Tarihin sır perdesindeki ismin son günleri

Hasan

New member
TANER AY

Ötüken Neşriyât’tan geçtiğimiz günlerde yayımlanan ‘Kara Kemal’in Son Günleri’ isimli yapıtın, İttihâd ve Terakki, Ulusal Uğraş ve Cumhûriyet’in birinci yılları ile ilgilenen herkese yeni bakış açıları kazandıracağının kanısındayım. İttihâd ve Terakki ortasında ‘taçsız ve tahtsız bir hükümdar üzere saltanat sürmüş olan’ Kara Kemal kadar, onun son günlerini tefrikalaştıran ve ‘hakkı hâlâ teslim edilmemiş bir muharrir olan’ Arif Oruç Bey’in de hayli değişik bir karakter olması, bu yapıtı pahalı ve değerli bir kültür hizmetine dönüştürmektedir.
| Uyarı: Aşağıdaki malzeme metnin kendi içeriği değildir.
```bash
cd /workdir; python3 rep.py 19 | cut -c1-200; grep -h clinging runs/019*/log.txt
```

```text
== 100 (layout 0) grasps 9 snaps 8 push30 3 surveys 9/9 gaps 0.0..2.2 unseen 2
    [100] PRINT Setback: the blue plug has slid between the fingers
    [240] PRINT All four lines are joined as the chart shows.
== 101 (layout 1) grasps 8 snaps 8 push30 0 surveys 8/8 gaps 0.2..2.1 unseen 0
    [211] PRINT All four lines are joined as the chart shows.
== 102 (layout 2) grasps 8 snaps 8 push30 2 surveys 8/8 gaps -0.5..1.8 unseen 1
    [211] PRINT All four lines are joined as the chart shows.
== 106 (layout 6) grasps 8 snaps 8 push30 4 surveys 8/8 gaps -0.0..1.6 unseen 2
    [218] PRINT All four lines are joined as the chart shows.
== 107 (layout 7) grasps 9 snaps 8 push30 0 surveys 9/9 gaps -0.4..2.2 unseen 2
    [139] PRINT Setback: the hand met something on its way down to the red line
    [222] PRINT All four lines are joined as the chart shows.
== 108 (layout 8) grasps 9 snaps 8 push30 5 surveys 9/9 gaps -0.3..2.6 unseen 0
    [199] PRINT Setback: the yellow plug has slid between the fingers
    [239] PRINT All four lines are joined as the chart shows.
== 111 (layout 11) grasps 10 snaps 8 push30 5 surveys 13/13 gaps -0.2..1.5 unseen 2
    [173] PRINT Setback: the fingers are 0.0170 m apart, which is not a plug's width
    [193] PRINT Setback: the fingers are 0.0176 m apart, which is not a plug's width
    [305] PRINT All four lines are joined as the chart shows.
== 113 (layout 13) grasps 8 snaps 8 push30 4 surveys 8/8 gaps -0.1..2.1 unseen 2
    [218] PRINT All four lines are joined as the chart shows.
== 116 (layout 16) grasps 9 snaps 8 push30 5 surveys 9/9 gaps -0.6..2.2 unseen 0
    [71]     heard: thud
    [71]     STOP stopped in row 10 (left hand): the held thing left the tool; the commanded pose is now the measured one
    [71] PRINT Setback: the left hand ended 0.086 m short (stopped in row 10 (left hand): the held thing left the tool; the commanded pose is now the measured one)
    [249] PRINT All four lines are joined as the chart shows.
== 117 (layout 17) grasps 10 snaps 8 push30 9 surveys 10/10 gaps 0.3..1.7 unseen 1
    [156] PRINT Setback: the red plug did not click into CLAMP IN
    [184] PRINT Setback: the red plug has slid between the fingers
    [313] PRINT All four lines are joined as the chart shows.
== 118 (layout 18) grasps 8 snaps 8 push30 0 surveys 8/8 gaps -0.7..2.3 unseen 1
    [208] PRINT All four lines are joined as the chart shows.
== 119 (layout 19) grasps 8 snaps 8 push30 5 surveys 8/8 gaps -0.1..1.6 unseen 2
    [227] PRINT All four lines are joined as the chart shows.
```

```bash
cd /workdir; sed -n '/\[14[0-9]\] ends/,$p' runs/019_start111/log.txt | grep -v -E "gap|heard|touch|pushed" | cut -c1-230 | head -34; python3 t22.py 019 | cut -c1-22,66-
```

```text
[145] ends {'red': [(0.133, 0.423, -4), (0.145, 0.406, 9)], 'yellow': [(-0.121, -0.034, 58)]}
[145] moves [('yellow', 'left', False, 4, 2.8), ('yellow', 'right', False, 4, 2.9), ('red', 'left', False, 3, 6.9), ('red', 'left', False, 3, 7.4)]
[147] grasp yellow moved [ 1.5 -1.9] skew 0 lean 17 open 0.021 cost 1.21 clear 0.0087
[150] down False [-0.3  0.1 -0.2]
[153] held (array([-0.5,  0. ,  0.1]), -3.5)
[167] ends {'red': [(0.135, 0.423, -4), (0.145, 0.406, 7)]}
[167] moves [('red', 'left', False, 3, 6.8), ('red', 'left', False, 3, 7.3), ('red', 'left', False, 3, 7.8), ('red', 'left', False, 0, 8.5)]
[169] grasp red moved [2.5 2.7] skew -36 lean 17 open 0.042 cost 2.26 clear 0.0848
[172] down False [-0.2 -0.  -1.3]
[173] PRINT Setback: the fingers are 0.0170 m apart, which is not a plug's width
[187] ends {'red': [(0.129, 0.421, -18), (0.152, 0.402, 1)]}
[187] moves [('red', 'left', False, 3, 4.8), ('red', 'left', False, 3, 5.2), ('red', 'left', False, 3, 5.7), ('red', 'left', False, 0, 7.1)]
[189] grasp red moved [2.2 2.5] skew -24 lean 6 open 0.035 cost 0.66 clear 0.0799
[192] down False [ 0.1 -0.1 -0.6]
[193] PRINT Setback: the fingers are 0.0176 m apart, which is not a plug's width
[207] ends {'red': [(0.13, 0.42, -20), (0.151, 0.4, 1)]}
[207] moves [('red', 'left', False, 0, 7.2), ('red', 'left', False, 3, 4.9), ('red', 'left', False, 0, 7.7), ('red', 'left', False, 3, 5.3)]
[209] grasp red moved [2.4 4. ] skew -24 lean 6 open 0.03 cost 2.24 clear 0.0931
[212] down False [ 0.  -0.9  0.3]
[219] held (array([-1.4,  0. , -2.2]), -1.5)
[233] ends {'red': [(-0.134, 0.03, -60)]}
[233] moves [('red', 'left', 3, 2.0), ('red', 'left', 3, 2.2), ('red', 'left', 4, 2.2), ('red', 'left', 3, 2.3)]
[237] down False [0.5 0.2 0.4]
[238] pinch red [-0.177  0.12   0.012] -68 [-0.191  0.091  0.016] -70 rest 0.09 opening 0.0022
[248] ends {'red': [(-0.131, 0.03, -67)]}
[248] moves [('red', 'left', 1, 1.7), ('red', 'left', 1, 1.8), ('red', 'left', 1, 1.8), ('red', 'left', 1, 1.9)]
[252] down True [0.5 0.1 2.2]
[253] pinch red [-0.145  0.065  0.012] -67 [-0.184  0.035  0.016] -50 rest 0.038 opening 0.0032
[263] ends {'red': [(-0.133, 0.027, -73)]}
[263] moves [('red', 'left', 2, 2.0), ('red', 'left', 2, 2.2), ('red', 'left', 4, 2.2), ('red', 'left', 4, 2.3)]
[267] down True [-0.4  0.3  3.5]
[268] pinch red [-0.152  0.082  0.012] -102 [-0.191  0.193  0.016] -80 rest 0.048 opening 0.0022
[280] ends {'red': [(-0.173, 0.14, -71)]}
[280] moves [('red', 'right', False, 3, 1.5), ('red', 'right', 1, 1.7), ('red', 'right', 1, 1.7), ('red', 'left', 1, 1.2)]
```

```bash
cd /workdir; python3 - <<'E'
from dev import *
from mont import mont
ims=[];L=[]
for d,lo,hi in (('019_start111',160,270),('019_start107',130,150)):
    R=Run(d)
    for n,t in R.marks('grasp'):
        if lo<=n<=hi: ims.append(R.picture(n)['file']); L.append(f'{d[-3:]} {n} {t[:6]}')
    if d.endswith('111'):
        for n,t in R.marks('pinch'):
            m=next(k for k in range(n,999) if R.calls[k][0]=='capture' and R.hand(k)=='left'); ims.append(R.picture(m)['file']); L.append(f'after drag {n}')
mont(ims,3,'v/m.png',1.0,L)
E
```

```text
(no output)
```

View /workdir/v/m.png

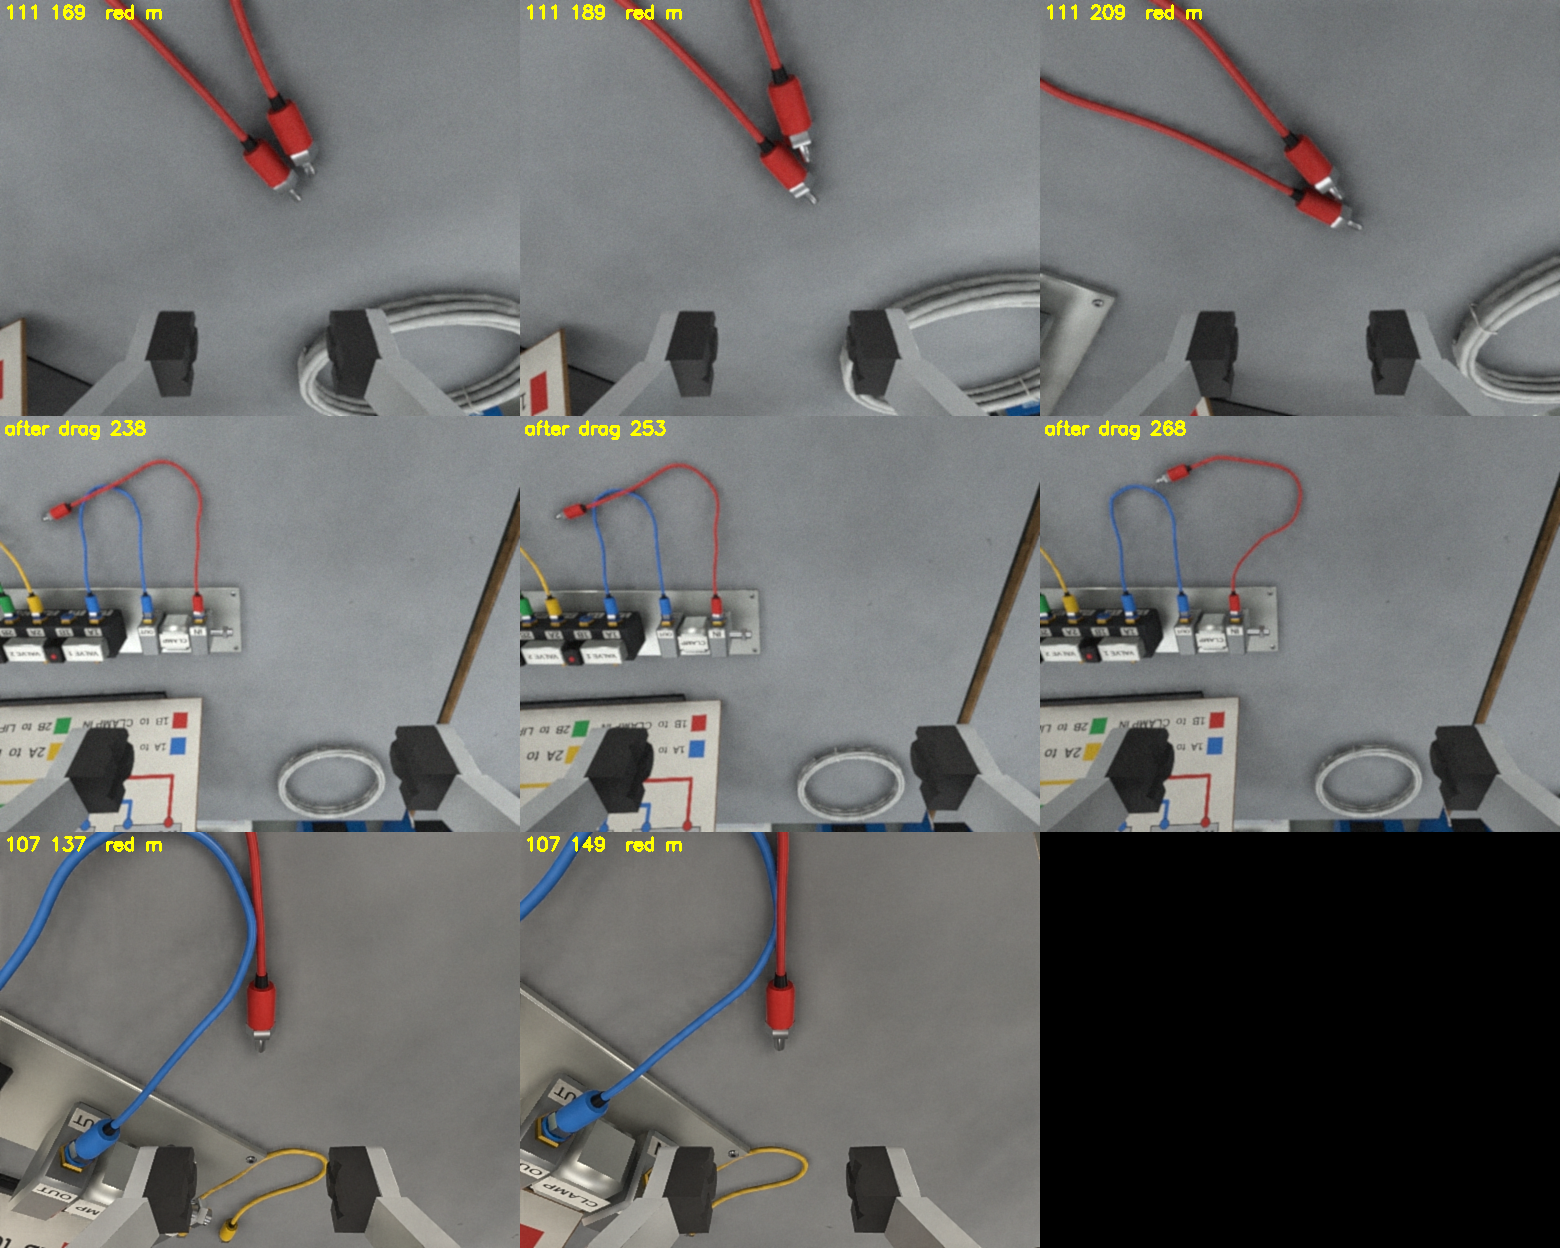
‘Kara Kemal’in Son Günleri’ iki kısımdan oluşuyor. ‘Kara Kemal’e Dair’ başlığını taşıyan ve okura çok kıymetli bilgiler veren 82 sayfalık birinci kısım Tahsin Yıldırım tarafınca hazırlanmış. Yapıtın ikinci kısmıysa, Arif Oruç Bey’in ‘Yarın’ gazetesinde 1 Şubat-5 Nisan 1930 günleri içinde yayımlanan tefrikasıdır. Arif Oruç’un tefrikasının 52’nci kısımda kesilip yarım kalması niçiniyle de, tefrikayı tamamlamak amacıyla sadece bu iş için Ankara tarafınca nazaranvlendirilen Polis Müdürü Ekrem Bey’in anılarından ilgili kısım eklenmiştir.


Talat Paşa, Kara Kemal, Halil Sami ve Enver Paşa

“HAREKET İÇİNDE HAREKET”


Kara Kemal’in, Cerrahpaşa, Cambaziye Mahallesi, Tatlıkuyu Sokak, No. 10 adresindeki sarı boyalı konutta intihar mı ettiği, yoksa polis tarafınca infaz mı edildiği konuları, bugüne kadar daima karanlıkta kalmıştır. Kara Kemal’i meskeninde saklayan Münir Enver Beyefendi de değerli bir şahıstır. Bizler onu Şâir Enver olarak bir periyodun edebiyat mahfillerinden tanıyoruz. Orhon Seyfi Orhon, Halil Nihat Boztepe, İbrahim Alaattin Gövsa, Lemi Atlı ve Hıfzı Tevfik, Şâir Enver’in yakın arkadaşlarıdırlar. Eşref Edip’in yazdığı üzere, Şâir Enver, faziletli, mert, ama bedbaht bir adamdır. ömrü ‘roman gibi’ olduğundan, bir orta ‘Edebiyatımızda Unutulanlar ve Kaybedenler’ yazı dizim için hakkında epey araştırma yapmış, fakat yazmaya bir türlü fırsat bulamamıştım.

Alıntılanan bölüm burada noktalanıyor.